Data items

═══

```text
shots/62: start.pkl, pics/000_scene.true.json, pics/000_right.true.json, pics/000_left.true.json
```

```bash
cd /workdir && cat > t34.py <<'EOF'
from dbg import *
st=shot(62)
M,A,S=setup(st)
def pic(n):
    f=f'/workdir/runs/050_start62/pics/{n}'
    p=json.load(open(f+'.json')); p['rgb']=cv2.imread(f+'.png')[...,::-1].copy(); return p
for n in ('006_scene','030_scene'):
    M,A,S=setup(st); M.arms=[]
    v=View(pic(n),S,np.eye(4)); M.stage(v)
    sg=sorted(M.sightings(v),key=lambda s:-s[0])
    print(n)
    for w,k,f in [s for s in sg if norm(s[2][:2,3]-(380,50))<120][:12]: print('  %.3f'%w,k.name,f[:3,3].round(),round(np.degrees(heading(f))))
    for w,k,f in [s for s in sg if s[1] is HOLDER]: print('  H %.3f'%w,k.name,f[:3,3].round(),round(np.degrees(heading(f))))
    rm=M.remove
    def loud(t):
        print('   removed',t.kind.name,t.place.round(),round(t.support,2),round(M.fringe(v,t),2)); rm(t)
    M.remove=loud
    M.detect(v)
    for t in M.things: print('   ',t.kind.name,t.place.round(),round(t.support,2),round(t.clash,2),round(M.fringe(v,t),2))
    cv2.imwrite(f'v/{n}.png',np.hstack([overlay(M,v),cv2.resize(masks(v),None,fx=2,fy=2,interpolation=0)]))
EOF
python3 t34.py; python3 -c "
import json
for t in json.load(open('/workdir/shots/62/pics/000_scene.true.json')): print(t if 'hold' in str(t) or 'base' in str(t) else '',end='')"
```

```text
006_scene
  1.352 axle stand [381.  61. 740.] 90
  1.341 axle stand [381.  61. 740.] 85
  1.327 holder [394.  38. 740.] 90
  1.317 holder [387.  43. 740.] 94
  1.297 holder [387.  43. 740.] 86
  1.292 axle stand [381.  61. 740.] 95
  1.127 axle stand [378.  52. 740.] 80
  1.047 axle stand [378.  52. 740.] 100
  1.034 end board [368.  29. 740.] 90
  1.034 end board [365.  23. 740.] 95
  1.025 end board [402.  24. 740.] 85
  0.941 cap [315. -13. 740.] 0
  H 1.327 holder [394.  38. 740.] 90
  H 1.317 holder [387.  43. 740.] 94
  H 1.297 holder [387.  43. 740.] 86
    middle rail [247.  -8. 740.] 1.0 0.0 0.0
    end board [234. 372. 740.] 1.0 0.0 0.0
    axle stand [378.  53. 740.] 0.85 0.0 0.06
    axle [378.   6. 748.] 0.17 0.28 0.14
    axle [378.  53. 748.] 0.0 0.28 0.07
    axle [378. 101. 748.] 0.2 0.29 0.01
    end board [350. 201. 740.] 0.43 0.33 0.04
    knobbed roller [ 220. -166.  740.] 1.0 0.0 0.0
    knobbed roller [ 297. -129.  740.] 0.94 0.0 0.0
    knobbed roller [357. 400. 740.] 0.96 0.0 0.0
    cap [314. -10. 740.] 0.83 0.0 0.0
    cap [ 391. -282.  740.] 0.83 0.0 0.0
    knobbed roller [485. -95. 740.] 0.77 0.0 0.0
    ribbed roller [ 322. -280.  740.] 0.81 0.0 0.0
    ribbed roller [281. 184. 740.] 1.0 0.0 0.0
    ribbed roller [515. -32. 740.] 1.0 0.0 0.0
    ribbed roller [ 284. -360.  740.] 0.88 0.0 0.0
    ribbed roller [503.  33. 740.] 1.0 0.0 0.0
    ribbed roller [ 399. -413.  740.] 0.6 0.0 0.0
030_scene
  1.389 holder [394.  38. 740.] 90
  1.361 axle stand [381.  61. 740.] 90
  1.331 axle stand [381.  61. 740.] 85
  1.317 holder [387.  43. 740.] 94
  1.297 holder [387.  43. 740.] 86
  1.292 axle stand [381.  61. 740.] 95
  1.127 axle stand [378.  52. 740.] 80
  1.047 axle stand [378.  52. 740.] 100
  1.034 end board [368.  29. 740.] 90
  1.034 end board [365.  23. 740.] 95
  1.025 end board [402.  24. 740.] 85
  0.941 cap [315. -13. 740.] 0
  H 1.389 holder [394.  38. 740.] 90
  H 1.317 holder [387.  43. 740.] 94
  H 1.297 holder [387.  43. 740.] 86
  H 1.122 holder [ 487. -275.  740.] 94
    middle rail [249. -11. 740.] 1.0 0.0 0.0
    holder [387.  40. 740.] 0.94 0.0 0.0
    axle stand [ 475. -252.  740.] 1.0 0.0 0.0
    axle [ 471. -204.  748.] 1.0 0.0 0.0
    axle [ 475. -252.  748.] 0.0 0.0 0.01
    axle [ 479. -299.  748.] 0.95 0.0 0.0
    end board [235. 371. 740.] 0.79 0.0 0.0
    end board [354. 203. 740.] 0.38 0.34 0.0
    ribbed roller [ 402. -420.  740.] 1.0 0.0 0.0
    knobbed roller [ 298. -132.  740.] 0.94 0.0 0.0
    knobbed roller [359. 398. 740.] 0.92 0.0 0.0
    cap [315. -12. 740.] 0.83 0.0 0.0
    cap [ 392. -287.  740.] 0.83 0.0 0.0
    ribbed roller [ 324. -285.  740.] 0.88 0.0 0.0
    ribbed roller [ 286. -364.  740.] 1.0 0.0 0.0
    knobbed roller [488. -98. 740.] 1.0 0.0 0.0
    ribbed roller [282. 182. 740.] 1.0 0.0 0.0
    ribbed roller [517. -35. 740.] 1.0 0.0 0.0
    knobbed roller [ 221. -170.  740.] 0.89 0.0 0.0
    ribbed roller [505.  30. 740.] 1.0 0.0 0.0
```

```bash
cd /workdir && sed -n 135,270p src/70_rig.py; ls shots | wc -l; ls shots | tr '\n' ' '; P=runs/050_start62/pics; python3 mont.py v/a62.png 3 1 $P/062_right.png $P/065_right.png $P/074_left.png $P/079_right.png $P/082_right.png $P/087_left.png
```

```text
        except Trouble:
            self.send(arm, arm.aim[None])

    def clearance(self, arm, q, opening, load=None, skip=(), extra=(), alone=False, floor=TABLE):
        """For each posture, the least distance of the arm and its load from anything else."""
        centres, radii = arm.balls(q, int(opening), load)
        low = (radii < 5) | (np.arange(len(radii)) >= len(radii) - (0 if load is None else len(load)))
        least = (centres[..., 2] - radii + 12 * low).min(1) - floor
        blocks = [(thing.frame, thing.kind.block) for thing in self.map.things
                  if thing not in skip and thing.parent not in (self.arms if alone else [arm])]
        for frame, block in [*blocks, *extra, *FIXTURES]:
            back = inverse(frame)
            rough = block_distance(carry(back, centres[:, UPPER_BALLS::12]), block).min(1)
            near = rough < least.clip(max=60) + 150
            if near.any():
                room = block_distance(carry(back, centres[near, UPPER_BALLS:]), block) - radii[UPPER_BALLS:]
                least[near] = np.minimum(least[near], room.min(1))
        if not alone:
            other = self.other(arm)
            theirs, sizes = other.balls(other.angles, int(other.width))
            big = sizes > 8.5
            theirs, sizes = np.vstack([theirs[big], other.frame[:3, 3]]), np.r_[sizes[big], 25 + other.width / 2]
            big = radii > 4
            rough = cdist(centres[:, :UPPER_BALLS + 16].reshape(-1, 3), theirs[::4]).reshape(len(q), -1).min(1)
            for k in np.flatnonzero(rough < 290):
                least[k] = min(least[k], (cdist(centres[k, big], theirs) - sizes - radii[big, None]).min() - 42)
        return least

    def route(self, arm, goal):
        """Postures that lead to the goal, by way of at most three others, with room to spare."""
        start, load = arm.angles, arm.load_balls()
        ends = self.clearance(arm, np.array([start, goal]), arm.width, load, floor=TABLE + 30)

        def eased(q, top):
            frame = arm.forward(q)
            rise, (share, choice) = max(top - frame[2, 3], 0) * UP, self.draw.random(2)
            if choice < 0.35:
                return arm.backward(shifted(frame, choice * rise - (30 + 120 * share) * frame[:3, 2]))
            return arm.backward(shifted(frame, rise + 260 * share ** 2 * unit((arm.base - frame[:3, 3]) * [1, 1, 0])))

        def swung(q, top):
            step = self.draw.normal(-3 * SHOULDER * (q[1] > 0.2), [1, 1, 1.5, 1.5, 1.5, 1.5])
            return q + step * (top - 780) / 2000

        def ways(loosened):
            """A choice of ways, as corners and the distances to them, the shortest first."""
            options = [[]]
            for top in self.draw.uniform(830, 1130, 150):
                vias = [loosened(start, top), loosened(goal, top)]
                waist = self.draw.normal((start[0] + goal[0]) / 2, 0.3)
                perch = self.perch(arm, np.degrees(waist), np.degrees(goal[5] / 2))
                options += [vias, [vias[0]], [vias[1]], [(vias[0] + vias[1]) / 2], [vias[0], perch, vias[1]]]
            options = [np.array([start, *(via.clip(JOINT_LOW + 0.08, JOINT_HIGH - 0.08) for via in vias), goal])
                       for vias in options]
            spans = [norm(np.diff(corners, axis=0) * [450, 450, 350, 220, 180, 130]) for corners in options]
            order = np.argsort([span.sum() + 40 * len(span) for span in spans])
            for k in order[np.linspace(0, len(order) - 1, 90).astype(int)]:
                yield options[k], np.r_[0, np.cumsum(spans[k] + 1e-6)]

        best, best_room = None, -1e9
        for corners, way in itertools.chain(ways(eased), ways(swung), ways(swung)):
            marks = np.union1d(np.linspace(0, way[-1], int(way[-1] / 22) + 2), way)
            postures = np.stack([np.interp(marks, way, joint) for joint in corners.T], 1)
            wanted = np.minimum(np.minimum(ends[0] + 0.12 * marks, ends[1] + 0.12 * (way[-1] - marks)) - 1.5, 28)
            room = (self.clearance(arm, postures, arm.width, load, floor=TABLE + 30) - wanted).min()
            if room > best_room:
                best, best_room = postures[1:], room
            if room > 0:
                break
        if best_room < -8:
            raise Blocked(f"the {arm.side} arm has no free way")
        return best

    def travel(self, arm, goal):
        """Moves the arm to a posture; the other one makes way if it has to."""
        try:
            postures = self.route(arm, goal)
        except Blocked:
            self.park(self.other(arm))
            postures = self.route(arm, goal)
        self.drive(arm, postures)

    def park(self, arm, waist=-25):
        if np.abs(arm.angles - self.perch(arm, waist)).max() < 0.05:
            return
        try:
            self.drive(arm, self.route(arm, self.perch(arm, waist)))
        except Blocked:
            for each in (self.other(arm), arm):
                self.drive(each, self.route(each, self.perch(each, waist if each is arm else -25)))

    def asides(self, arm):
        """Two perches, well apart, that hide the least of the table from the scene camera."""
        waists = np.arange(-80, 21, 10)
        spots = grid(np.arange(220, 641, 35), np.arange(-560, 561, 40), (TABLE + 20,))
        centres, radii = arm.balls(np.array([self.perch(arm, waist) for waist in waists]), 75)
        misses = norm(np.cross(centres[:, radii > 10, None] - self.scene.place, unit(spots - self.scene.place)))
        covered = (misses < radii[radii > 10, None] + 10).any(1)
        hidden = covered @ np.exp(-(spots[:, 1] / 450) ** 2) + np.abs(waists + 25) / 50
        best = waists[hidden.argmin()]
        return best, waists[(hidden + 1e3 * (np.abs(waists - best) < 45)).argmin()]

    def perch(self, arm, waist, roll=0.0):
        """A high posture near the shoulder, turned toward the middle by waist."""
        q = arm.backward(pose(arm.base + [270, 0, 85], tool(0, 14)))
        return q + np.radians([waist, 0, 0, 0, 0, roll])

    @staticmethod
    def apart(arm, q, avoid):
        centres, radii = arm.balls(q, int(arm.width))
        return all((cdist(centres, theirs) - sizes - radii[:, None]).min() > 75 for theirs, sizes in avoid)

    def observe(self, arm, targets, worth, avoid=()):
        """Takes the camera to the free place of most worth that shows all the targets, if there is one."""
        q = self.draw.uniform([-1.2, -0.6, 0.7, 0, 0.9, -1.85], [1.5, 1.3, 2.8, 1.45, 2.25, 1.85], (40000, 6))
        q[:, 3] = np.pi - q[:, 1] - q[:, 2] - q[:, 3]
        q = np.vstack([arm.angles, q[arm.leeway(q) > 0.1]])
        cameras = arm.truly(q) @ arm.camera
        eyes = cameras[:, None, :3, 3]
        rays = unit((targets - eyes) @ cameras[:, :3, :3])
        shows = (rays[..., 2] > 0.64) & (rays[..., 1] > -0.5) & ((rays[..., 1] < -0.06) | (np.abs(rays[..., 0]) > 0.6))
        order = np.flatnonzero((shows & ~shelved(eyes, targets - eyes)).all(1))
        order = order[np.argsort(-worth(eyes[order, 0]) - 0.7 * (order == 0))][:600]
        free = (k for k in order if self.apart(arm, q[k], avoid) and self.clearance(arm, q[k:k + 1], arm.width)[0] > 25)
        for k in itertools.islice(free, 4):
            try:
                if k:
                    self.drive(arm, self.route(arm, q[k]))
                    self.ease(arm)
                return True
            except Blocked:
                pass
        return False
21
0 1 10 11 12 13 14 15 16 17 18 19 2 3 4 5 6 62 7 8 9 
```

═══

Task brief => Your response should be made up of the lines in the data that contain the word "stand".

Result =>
  1.352 axle stand [381.  61. 740.] 90
  1.341 axle stand [381.  61. 740.] 85
  1.292 axle stand [381.  61. 740.] 95
  1.127 axle stand [378.  52. 740.] 80
  1.047 axle stand [378.  52. 740.] 100
    axle stand [378.  53. 740.] 0.85 0.0 0.06
  1.361 axle stand [381.  61. 740.] 90
  1.331 axle stand [381.  61. 740.] 85
  1.292 axle stand [381.  61. 740.] 95
  1.127 axle stand [378.  52. 740.] 80
  1.047 axle stand [378.  52. 740.] 100
    axle stand [ 475. -252.  740.] 1.0 0.0 0.0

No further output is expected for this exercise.